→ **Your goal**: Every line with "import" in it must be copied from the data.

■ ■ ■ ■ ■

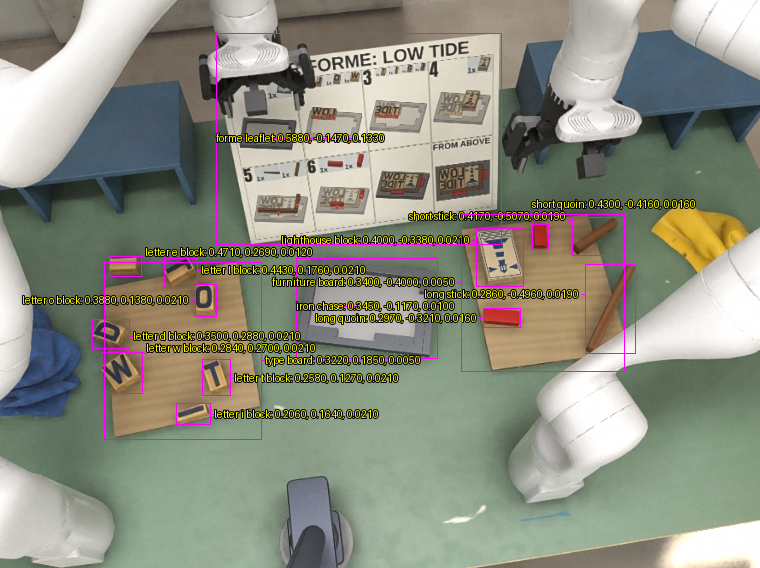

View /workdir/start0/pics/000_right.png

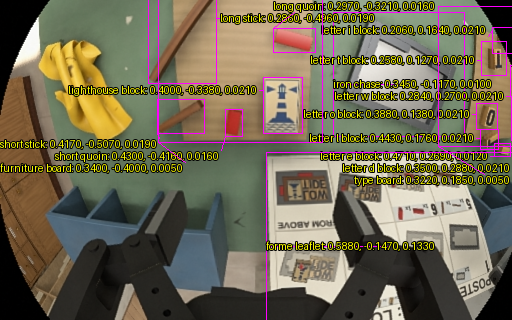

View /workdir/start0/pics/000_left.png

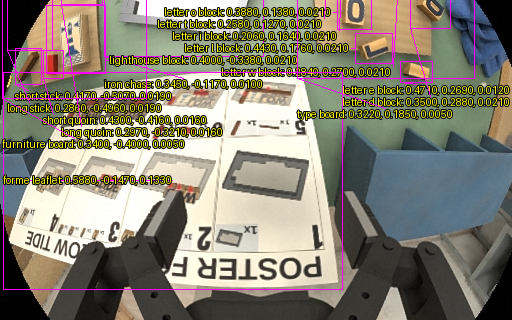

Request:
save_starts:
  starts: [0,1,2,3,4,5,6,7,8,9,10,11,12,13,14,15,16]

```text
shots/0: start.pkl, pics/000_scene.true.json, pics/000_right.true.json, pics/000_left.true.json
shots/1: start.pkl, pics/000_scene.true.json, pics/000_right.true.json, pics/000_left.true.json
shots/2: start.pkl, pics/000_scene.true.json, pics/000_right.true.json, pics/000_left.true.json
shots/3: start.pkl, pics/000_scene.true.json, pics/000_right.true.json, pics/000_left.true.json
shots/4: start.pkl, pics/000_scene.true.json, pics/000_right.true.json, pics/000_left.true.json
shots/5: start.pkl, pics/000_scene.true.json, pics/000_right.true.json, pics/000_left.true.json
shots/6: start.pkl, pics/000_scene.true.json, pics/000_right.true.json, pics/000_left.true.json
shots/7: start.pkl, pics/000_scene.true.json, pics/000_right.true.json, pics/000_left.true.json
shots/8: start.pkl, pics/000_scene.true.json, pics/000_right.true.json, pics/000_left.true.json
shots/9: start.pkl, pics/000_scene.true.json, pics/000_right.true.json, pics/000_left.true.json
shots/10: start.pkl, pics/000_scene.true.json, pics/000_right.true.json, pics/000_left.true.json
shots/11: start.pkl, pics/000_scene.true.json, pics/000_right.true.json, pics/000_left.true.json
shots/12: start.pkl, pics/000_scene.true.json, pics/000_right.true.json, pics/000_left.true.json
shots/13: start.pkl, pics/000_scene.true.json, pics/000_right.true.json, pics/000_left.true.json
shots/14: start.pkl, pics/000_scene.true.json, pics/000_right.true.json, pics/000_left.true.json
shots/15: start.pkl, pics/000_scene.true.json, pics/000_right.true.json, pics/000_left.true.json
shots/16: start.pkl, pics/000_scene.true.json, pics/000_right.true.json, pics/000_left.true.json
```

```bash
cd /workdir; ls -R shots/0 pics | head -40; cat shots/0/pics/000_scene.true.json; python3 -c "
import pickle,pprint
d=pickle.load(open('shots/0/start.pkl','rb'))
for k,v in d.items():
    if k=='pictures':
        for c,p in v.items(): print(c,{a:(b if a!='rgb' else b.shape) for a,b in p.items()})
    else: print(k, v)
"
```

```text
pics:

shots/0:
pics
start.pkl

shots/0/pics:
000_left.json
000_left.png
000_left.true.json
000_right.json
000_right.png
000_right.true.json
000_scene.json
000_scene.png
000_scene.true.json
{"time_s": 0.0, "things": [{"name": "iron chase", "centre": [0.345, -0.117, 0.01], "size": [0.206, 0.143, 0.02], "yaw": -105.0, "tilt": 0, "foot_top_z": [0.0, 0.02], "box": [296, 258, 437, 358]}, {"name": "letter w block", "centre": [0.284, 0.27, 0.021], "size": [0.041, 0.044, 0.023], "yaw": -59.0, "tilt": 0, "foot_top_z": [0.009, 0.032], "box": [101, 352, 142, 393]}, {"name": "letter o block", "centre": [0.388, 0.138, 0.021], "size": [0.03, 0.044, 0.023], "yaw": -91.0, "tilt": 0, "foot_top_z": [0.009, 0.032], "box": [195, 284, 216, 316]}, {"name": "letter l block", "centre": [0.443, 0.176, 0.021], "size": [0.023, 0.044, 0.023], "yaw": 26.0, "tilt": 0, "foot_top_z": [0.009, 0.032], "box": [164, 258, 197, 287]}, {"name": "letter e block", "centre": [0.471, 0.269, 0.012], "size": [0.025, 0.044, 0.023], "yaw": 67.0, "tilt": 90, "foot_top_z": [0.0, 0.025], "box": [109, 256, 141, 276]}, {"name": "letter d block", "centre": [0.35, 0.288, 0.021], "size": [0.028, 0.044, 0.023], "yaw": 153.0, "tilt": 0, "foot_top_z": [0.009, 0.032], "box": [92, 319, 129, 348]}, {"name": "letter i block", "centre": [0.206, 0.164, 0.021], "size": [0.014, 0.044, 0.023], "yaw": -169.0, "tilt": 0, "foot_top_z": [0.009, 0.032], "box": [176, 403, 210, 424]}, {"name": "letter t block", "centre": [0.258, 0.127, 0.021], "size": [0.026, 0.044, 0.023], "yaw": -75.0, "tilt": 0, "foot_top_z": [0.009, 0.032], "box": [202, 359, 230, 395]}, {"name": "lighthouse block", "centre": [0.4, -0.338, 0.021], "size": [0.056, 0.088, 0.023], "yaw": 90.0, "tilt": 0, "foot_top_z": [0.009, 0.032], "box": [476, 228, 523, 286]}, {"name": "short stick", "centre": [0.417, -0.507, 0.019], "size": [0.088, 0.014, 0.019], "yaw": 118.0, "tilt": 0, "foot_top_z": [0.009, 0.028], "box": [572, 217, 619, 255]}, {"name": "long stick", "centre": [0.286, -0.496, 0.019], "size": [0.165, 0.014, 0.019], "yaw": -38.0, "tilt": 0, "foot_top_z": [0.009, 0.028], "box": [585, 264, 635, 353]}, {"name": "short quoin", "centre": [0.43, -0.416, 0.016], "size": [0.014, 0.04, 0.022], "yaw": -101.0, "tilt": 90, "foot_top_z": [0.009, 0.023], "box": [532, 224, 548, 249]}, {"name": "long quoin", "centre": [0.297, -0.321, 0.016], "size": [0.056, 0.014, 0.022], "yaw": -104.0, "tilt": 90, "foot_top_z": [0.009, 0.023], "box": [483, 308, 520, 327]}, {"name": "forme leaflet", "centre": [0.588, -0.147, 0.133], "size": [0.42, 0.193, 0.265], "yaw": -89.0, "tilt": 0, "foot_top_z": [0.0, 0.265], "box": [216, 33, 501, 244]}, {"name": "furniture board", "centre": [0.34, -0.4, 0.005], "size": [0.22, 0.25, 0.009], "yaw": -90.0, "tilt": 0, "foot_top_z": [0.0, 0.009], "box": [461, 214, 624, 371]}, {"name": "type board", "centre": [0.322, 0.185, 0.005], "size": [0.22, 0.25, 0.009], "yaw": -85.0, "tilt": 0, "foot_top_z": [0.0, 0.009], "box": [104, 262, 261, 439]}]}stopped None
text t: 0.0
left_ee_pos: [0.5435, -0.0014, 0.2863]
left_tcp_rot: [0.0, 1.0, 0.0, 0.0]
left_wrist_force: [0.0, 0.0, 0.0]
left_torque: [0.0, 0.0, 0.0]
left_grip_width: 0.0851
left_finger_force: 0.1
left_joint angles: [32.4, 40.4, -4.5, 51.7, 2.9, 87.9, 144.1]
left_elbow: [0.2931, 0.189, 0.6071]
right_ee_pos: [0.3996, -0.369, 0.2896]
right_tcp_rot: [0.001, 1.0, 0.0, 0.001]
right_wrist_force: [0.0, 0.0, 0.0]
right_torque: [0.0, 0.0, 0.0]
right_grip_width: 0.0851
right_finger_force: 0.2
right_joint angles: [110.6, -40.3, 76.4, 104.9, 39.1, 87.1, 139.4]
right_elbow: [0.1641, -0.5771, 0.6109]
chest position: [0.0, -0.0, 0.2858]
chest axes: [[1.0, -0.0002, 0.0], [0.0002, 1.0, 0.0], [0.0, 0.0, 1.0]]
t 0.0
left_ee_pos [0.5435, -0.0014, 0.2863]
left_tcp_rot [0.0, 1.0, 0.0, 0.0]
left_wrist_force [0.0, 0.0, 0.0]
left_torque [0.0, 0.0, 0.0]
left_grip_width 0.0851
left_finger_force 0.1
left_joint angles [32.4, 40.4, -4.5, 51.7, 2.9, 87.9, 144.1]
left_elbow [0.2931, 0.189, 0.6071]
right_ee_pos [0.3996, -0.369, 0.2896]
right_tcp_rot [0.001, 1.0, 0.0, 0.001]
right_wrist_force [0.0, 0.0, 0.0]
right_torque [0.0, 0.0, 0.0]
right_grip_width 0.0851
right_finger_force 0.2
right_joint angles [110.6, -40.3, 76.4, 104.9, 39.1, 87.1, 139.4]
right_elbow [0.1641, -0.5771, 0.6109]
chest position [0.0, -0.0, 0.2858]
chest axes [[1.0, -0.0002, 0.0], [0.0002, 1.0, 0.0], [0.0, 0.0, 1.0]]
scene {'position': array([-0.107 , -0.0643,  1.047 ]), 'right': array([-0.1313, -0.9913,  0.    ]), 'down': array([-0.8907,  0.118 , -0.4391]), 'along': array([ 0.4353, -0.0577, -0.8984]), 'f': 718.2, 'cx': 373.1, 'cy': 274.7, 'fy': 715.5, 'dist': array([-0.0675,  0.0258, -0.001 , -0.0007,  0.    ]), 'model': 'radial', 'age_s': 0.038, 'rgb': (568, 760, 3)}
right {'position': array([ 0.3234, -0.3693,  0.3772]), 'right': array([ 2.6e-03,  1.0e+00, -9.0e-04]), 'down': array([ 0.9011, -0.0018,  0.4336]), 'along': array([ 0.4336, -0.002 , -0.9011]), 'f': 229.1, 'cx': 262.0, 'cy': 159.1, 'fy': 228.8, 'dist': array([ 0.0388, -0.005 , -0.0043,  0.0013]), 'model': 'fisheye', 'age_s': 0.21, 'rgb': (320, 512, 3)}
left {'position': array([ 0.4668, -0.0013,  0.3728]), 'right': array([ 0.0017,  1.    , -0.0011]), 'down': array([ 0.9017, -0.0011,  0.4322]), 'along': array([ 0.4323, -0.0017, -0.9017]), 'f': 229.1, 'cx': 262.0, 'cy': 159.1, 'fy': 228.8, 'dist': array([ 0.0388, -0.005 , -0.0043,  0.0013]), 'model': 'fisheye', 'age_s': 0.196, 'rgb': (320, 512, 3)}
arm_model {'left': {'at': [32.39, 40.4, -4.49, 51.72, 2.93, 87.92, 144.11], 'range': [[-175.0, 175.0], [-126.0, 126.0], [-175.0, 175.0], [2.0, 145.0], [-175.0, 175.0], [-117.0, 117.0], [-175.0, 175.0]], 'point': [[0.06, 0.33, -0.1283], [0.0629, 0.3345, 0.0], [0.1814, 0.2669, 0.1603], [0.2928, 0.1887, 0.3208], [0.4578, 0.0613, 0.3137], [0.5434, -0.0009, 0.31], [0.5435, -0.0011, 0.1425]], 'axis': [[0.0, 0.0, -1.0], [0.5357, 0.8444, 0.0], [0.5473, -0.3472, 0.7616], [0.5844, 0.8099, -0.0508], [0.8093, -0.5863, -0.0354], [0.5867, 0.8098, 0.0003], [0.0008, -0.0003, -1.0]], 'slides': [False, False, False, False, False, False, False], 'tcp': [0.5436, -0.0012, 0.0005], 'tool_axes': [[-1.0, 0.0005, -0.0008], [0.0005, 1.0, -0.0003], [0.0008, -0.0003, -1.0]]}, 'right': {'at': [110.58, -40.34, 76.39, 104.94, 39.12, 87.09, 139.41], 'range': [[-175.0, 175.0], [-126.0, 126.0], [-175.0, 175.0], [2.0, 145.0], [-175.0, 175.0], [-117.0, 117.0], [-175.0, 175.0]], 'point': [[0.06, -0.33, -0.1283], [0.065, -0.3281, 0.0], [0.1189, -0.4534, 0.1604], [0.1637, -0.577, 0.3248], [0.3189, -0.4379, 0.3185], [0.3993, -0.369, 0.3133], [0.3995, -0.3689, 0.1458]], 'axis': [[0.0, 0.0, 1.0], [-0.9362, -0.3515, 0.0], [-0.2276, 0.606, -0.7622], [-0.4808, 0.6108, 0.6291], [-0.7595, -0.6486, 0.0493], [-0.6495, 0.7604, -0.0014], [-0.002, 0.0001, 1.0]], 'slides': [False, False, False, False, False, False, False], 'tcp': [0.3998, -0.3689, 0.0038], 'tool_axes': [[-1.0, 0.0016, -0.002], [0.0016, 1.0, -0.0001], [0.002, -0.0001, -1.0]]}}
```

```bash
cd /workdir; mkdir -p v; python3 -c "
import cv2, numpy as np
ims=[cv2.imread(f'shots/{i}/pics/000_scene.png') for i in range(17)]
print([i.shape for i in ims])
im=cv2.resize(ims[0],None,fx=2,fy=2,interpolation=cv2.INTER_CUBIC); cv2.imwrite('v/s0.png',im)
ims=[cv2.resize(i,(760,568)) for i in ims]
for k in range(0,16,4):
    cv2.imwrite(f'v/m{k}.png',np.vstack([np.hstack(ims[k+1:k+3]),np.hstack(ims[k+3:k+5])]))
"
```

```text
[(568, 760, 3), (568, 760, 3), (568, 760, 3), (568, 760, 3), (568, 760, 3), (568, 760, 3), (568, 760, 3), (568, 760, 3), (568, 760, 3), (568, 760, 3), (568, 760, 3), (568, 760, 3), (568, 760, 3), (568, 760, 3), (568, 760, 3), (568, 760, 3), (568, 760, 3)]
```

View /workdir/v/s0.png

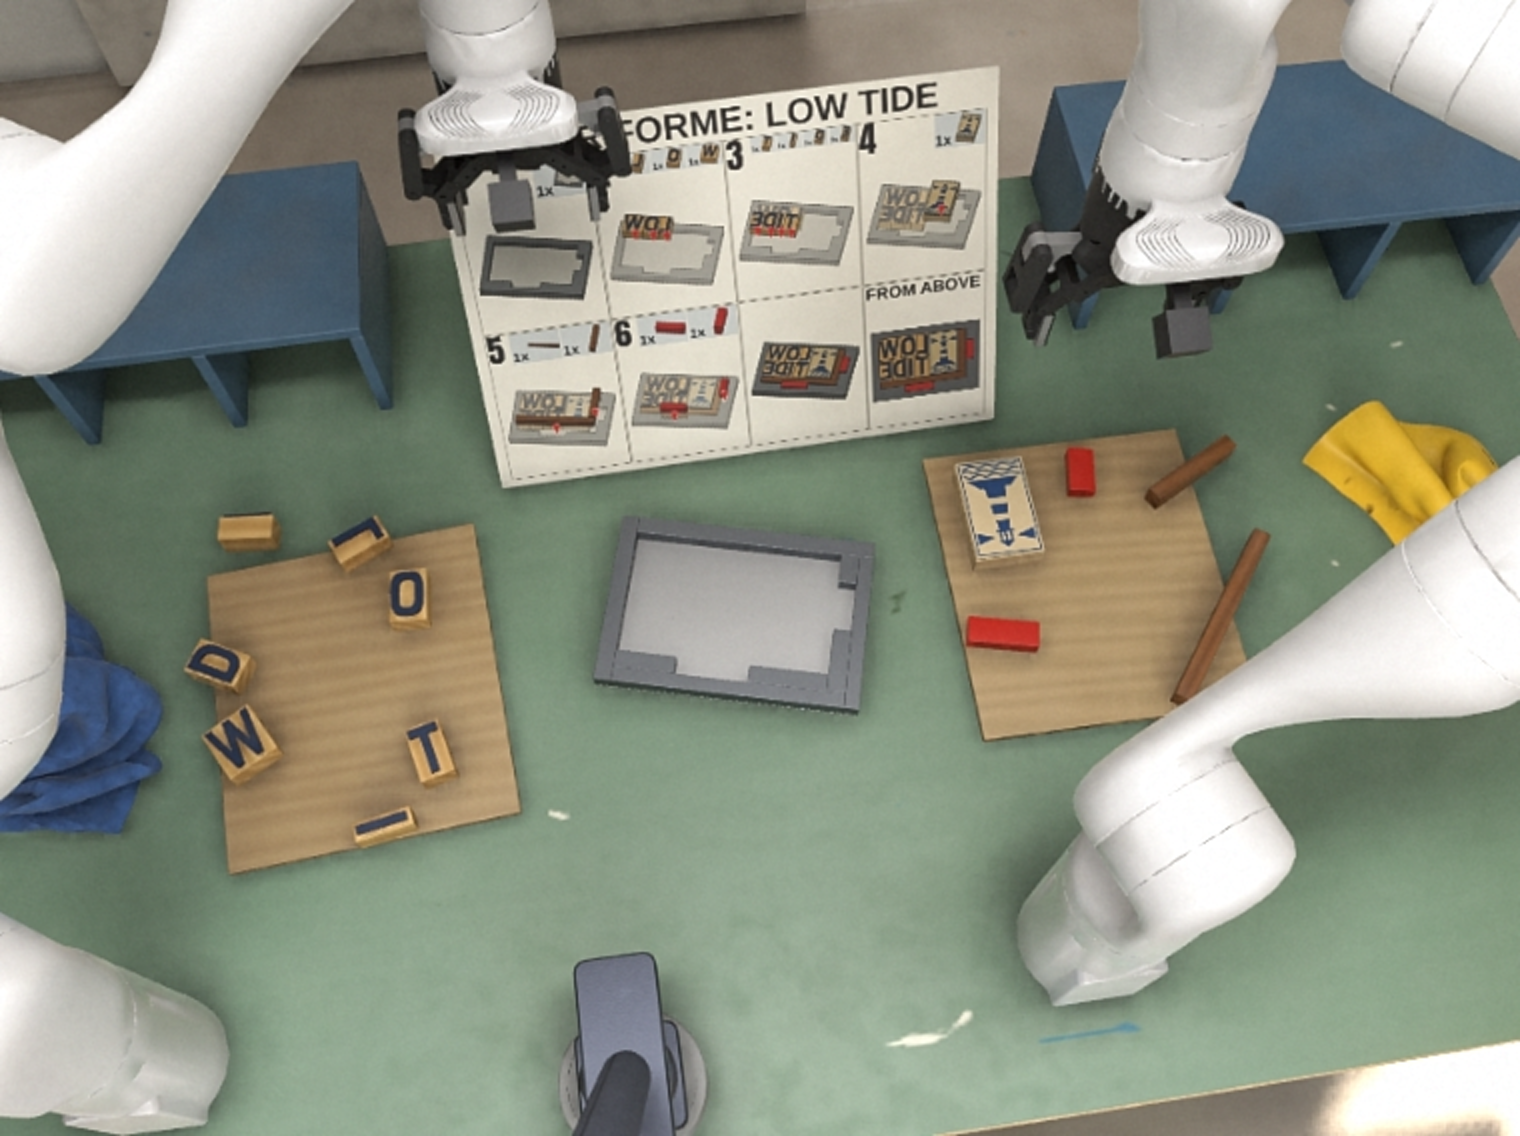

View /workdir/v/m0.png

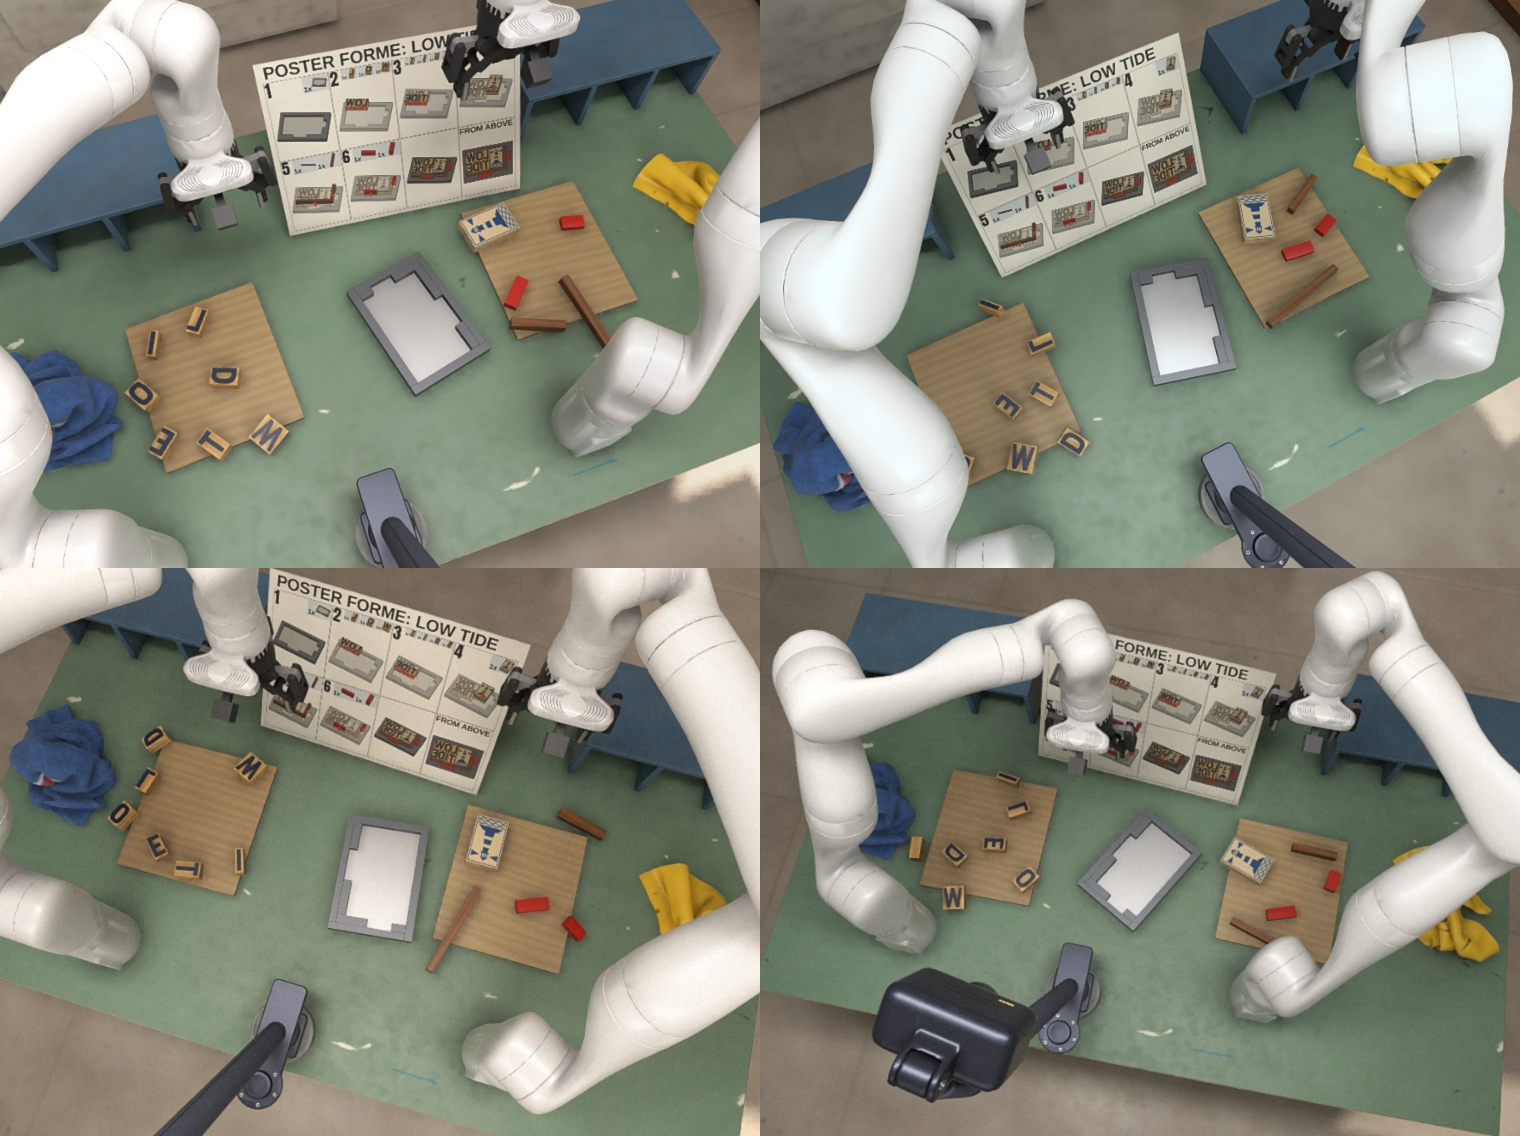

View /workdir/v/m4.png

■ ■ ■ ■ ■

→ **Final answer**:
import pickle,pprint
import cv2, numpy as np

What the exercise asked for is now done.